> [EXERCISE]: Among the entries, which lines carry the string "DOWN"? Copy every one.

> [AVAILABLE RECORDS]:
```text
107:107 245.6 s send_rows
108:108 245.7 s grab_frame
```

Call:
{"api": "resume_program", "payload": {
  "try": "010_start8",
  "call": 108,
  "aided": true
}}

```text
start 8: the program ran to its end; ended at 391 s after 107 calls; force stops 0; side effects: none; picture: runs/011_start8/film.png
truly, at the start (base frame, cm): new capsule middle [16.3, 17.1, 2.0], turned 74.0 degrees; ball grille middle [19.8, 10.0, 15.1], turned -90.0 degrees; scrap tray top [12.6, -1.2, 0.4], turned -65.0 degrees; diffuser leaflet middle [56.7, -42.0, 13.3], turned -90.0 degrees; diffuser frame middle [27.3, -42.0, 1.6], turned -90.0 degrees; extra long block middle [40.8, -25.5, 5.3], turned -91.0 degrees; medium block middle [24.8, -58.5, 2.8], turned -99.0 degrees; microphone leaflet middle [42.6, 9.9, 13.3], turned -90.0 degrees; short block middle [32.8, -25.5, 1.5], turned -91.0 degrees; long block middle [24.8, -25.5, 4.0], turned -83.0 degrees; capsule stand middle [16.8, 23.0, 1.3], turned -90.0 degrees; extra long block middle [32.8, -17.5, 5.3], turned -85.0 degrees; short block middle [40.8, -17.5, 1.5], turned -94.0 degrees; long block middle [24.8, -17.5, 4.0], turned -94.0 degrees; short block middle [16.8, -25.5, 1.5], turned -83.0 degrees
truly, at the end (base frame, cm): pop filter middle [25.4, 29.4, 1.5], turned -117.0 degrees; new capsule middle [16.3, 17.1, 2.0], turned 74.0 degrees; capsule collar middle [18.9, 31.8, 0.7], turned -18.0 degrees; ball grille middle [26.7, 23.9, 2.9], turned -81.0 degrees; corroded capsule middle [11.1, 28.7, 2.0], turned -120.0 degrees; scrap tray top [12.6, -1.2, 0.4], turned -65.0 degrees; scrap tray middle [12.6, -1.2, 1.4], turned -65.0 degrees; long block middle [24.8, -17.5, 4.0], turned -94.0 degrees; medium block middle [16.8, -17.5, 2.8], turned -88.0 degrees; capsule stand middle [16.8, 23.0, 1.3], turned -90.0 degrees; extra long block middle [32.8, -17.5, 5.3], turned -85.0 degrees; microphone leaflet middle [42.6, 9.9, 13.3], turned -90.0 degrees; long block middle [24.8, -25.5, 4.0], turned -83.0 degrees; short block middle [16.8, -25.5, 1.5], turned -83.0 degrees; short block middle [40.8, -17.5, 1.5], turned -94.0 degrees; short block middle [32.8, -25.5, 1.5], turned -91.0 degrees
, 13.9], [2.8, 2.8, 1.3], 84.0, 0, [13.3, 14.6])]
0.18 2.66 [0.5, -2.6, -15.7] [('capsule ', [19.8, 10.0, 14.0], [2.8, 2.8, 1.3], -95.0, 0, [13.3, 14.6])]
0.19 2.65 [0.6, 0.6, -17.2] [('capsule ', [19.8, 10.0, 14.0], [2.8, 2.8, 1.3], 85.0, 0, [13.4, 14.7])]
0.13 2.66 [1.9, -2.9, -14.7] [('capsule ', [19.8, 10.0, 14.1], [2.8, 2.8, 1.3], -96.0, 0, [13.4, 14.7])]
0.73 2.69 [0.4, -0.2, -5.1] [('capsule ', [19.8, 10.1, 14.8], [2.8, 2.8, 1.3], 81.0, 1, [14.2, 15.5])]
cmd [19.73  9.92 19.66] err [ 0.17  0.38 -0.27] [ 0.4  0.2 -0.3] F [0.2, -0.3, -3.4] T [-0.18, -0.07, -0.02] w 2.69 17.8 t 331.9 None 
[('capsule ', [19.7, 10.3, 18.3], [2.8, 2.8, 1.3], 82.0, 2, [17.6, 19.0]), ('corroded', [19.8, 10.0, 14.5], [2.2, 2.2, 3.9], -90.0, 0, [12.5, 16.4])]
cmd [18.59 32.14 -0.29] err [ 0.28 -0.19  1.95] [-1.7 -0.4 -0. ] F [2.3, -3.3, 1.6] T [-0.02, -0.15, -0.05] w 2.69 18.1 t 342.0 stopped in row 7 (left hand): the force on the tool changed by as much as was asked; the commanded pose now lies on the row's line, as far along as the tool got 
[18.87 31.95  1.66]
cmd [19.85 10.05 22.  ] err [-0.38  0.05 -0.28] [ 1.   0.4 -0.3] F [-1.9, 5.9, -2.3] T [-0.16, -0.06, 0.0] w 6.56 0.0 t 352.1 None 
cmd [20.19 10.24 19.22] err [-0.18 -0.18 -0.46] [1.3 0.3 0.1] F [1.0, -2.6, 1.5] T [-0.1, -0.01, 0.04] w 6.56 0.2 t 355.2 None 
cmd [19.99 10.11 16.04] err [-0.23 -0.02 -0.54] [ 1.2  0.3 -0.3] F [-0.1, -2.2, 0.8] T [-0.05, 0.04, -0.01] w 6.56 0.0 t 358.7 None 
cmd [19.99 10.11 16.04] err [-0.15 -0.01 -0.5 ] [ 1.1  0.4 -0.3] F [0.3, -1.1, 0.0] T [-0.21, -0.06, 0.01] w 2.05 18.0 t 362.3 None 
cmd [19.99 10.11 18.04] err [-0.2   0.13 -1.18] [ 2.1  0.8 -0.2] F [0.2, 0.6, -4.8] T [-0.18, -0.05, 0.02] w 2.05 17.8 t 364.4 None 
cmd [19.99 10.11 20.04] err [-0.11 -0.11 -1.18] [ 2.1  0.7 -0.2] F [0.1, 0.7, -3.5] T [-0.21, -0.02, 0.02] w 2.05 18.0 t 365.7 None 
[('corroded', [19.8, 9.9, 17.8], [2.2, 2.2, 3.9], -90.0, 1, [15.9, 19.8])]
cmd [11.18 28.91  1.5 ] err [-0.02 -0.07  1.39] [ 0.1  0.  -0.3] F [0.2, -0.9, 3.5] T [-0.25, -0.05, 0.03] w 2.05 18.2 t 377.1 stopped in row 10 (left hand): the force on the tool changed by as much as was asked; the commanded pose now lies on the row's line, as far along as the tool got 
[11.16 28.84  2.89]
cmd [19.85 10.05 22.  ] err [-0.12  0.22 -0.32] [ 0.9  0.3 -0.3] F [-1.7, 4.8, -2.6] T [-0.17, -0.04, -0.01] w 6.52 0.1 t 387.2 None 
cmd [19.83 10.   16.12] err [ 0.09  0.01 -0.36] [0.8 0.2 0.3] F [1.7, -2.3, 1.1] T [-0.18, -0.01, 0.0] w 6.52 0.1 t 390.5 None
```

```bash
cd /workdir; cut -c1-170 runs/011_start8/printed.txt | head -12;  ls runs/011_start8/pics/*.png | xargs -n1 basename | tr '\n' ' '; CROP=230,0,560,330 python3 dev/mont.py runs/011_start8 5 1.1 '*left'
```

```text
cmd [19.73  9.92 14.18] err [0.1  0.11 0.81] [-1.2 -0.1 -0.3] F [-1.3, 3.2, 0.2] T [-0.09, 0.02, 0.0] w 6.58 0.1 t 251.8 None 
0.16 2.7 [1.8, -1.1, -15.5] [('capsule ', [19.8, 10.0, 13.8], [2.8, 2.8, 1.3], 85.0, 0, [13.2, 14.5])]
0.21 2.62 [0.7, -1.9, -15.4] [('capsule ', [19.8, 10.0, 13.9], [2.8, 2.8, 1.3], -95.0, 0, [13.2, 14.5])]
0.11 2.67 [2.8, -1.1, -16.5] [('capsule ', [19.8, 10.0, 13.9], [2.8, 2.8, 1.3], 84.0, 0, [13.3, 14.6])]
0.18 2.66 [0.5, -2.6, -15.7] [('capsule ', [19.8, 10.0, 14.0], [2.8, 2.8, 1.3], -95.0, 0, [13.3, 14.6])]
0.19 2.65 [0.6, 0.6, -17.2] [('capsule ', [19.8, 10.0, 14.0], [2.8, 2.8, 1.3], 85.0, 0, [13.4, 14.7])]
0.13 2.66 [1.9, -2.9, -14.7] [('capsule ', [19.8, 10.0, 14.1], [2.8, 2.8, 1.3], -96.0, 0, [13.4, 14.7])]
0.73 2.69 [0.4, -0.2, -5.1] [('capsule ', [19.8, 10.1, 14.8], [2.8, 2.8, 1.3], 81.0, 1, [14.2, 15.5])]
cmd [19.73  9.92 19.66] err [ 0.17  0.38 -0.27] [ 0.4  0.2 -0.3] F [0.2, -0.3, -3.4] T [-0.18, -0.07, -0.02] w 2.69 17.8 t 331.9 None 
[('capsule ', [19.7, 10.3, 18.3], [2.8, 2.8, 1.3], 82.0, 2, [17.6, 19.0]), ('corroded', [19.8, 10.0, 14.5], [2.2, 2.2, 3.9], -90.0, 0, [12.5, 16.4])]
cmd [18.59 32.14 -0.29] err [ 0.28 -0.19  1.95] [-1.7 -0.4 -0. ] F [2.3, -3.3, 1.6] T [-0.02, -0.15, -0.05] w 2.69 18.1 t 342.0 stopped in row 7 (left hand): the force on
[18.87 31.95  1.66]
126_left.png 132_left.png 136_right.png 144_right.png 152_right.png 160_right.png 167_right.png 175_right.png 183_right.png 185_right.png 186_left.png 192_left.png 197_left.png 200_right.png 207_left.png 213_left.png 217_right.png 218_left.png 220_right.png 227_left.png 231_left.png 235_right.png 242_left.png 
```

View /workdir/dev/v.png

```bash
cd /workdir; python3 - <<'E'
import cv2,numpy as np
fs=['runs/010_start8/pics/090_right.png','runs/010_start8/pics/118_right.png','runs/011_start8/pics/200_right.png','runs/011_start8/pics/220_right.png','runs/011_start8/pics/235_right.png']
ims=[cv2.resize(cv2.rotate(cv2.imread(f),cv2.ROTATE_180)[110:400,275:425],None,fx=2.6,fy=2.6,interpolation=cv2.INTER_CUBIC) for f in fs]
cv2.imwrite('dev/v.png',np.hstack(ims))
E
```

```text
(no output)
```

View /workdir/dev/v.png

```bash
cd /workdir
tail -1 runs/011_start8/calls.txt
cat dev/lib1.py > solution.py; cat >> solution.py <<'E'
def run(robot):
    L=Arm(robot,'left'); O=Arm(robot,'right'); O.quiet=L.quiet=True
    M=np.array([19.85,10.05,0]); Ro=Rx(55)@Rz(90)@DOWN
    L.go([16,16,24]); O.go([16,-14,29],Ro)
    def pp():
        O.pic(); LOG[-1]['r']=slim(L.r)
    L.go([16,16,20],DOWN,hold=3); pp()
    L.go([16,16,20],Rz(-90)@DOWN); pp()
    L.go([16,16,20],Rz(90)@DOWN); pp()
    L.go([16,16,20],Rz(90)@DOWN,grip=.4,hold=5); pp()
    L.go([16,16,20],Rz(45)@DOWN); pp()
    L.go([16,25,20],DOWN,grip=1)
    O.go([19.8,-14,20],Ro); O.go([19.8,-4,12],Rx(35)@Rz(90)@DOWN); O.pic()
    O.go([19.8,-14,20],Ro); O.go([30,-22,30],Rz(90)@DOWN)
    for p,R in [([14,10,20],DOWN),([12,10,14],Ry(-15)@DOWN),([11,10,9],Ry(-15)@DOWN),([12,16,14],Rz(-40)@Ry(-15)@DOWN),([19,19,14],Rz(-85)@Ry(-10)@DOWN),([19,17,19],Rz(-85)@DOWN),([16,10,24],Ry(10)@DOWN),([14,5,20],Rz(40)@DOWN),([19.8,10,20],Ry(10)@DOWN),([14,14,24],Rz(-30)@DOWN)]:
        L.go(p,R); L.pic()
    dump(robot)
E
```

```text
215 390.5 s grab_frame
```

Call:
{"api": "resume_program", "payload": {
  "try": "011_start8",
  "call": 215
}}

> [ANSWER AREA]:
    M=np.array([19.85,10.05,0]); Ro=Rx(55)@Rz(90)@DOWN
    L.go([16,16,20],DOWN,hold=3); pp()
    L.go([16,16,20],Rz(-90)@DOWN); pp()
    L.go([16,16,20],Rz(90)@DOWN); pp()
    L.go([16,16,20],Rz(90)@DOWN,grip=.4,hold=5); pp()
    L.go([16,16,20],Rz(45)@DOWN); pp()
    L.go([16,25,20],DOWN,grip=1)
    O.go([19.8,-14,20],Ro); O.go([19.8,-4,12],Rx(35)@Rz(90)@DOWN); O.pic()
    O.go([19.8,-14,20],Ro); O.go([30,-22,30],Rz(90)@DOWN)
    for p,R in [([14,10,20],DOWN),([12,10,14],Ry(-15)@DOWN),([11,10,9],Ry(-15)@DOWN),([12,16,14],Rz(-40)@Ry(-15)@DOWN),([19,19,14],Rz(-85)@Ry(-10)@DOWN),([19,17,19],Rz(-85)@DOWN),([16,10,24],Ry(10)@DOWN),([14,5,20],Rz(40)@DOWN),([19.8,10,20],Ry(10)@DOWN),([14,14,24],Rz(-30)@DOWN)]:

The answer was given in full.